What affects Pakistan’s remittance inflows?

The inflows from Western economies has grown substantially: remittances for June-December



Remittances to Pakistan have remained over $2 billion for seven consecutive months despite the Covid-related global economic slowdown. Last week, we discussed a possible reason for this growth: the increasing popularity of formal money transfer channels among Pakistani migrants. This explanation is particularly valid in case of Pakistani workers residing in GCC countries.

Another reason which may help better understand the increase in remittances from Western countries is the increase in investments by overseas Pakistanis. The inflows from Western economies has grown substantially: remittances for June-December from the United States grew 27%, from the UK by 48%, and from EU countries by 56%. Prolonged lockdowns and related economic weakness of these countries made investing in developing countries like Pakistan an attractive proposition. The amount invested in the State Bank’s Roshan Pakistan digital accounts crossed $280 million. It also reflected in greater interest in construction and real-estate activity by overseas Pakistanis. Real estate is one of the foremost investments that migrants from developing countries make in their home country as it provides a way to secure their savings.

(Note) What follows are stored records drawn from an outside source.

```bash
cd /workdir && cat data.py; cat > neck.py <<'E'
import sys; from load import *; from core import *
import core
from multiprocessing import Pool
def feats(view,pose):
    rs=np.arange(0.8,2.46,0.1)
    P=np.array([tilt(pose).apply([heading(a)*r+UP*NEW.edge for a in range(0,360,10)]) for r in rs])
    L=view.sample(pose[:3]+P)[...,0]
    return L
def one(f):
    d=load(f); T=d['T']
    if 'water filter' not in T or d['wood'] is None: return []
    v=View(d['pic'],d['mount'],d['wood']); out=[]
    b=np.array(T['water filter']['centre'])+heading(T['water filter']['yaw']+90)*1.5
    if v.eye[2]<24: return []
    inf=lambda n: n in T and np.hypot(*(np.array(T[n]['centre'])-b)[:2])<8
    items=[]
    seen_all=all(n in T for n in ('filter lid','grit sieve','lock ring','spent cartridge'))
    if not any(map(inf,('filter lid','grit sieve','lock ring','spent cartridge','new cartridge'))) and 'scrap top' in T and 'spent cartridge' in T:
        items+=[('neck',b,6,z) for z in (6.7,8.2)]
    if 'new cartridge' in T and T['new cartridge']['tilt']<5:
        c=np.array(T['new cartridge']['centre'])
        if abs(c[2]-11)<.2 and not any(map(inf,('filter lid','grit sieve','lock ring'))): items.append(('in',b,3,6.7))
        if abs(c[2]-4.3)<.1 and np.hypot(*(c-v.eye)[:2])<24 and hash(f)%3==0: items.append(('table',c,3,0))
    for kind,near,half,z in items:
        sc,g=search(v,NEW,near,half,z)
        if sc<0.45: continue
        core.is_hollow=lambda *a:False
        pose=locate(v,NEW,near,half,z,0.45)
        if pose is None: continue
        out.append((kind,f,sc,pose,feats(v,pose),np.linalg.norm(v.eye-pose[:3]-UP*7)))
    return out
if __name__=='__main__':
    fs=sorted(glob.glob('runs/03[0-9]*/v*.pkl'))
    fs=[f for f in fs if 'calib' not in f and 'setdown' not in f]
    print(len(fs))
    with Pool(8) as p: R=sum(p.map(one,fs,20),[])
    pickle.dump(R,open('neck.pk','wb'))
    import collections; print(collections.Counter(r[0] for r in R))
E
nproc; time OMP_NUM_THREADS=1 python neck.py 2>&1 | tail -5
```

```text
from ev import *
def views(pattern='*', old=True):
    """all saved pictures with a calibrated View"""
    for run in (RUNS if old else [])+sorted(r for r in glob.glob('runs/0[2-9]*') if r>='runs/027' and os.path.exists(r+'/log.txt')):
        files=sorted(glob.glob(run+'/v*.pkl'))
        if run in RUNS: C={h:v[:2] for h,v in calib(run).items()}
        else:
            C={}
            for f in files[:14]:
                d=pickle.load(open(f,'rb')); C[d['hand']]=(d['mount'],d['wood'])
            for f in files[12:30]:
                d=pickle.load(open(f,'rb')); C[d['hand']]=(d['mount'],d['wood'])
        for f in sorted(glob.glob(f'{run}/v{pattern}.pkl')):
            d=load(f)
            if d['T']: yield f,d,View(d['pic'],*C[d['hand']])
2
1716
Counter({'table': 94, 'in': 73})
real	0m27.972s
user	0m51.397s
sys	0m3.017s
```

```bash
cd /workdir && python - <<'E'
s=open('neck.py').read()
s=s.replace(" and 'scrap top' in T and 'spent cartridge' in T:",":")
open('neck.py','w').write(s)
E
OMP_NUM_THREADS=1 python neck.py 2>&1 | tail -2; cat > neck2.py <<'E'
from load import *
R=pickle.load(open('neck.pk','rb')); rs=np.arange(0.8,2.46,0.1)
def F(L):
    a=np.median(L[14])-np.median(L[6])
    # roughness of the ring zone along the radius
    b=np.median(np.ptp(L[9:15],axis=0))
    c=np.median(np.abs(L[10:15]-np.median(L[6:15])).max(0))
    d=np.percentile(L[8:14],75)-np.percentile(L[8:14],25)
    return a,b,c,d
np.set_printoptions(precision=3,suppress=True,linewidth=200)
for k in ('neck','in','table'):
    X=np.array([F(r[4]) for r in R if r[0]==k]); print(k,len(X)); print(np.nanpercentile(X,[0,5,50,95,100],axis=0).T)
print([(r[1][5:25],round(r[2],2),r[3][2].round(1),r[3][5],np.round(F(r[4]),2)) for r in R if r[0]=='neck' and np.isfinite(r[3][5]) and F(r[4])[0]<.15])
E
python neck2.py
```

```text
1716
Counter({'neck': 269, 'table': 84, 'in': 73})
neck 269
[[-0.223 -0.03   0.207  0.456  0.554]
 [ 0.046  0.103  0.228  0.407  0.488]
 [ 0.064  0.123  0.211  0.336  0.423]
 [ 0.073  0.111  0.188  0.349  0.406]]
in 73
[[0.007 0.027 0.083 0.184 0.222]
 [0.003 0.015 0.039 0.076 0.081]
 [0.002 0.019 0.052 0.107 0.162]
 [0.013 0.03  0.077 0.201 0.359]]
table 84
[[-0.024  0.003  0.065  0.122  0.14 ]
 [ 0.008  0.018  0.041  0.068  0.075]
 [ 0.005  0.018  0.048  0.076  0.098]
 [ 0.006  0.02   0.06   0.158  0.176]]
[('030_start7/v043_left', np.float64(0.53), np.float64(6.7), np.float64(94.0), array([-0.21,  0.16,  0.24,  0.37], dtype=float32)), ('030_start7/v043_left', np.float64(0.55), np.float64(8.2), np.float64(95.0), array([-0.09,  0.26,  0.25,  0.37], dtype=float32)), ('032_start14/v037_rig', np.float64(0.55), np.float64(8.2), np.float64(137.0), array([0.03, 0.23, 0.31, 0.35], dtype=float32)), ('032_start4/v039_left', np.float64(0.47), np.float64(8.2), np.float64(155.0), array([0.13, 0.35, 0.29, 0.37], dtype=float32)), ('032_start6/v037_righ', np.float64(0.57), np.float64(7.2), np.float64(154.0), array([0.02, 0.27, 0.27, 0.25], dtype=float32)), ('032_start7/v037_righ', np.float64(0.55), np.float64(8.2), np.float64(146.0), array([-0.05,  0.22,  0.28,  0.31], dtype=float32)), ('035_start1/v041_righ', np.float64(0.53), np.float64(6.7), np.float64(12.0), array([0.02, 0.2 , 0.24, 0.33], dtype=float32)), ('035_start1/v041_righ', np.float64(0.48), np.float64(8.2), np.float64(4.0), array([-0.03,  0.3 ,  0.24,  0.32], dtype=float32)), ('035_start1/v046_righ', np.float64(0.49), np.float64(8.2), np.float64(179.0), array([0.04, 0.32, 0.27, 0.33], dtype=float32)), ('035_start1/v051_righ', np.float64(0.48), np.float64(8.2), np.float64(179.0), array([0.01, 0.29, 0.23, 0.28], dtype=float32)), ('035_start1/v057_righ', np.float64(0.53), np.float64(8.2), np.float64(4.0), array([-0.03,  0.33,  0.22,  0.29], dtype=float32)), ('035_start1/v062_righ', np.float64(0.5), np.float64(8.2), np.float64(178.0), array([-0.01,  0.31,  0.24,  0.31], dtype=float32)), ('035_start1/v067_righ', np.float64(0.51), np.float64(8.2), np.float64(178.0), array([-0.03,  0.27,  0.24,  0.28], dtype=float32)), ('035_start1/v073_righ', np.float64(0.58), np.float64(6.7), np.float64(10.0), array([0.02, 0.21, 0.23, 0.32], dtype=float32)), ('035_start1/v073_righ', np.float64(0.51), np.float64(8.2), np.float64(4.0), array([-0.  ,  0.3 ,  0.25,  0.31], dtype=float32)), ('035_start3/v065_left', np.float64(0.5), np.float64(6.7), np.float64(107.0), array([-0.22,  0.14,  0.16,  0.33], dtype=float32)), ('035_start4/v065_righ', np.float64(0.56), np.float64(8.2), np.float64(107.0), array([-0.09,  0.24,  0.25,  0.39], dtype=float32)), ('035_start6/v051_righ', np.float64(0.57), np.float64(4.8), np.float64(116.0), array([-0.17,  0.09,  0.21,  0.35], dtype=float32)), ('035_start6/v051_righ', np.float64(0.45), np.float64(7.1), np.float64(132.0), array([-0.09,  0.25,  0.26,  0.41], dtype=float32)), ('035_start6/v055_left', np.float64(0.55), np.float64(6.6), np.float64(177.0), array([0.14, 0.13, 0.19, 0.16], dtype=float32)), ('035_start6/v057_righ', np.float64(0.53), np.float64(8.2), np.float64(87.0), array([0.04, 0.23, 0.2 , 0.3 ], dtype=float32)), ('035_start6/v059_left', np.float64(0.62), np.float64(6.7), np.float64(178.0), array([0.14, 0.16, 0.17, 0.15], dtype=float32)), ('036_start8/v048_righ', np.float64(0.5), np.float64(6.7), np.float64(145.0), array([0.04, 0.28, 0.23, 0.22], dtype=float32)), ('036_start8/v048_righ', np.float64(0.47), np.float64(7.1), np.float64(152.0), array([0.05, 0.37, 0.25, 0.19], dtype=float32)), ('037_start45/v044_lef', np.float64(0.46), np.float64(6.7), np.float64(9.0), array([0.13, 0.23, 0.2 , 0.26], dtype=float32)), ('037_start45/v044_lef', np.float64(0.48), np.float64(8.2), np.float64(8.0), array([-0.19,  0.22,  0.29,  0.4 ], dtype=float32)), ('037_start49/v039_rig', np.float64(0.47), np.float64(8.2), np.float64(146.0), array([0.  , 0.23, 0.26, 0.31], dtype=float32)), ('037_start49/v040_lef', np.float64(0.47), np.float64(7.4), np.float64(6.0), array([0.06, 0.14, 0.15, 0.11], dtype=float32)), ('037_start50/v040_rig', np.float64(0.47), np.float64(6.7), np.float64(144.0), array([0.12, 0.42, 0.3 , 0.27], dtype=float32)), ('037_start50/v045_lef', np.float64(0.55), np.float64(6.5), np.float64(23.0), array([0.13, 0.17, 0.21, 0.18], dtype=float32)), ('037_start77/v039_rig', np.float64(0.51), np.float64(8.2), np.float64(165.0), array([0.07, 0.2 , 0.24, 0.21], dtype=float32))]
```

Yet another factor that distinguishes the remittance inflows to Pakistan and Asian countries from other recipients such as Mexico, Egypt, Morocco and Tajikistan, and may explain their sustained rise, is the diversity of their sources. The latter group principally depends on one country or region for the bulk of their remittances: the US for Mexico and other Latin American and Caribbean (LAC) countries, the GCC for Egypt and Jordan, Russia for Tajikistan and other former Soviet republics, and EU for Morocco, Tunisia and East European countries. In contrast, Pakistan’s migration profile and remittance portfolio is diversified, with no single country particularly dominant. According to 2020 statistics, the GCC made up 62% of the aggregate. This is followed by Europe including the UK (21%), North America (10%), Australasia (3%) and other countries (4%). These regions widely differ in their reliance on technology and natural resources for economic growth. Consequently, diversity in sources of remittances mitigates possible negative effects of the host-country’s business cycles and reduces Pakistan’s dependence on a particular source.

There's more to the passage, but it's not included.